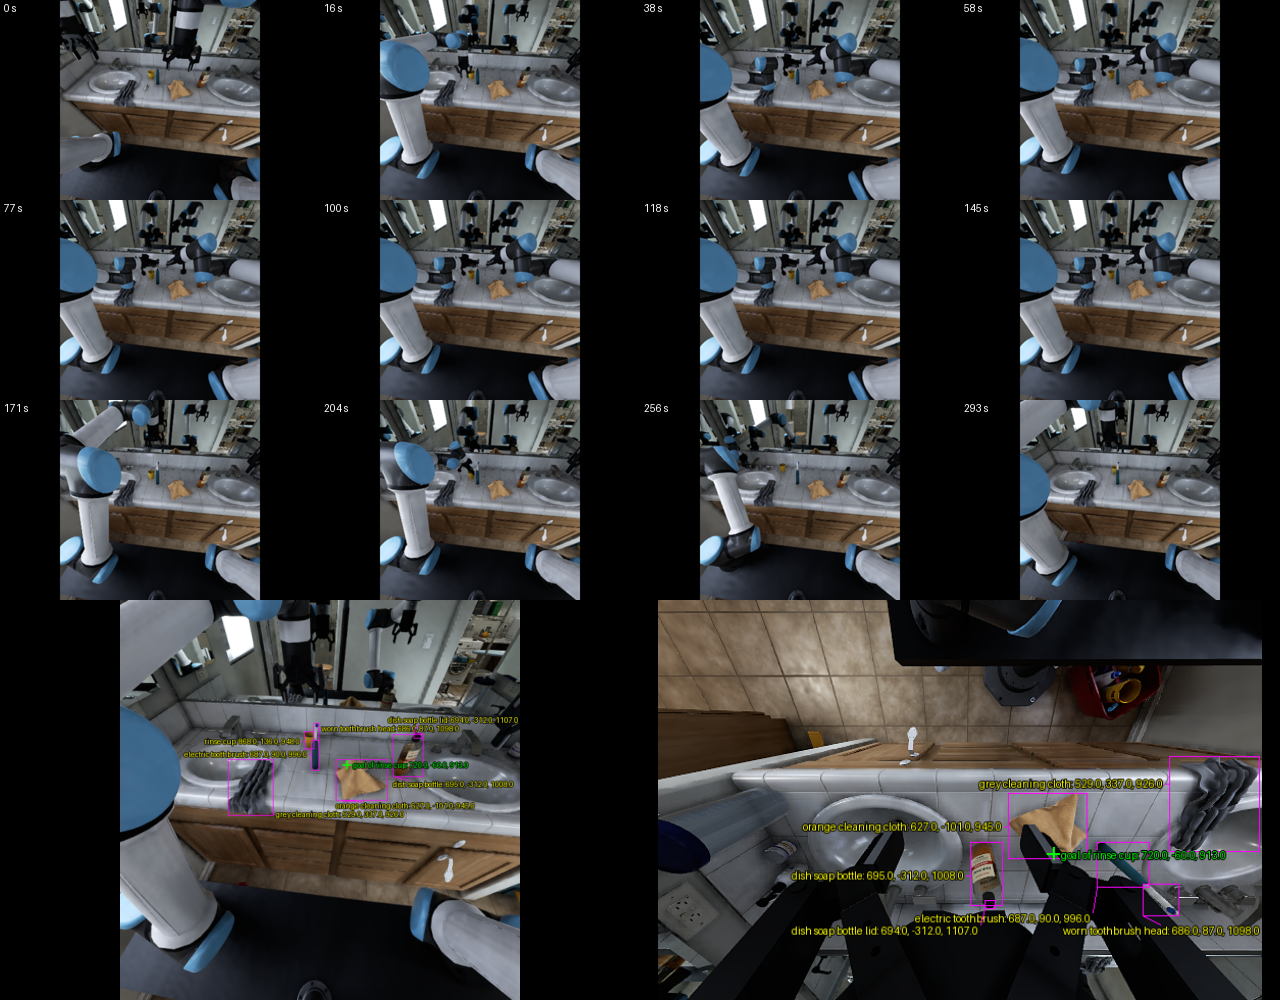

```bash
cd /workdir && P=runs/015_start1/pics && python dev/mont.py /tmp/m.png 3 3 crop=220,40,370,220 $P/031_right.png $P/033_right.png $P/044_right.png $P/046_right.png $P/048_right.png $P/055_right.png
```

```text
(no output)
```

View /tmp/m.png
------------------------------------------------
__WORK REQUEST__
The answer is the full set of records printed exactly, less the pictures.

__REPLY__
```bash
cd /workdir && P=runs/015_start1/pics && python dev/mont.py /tmp/m.png 3 3 crop=220,40,370,220 $P/031_right.png $P/033_right.png $P/044_right.png $P/046_right.png $P/048_right.png $P/055_right.png
```

```text
(no output)
```

View /tmp/m.png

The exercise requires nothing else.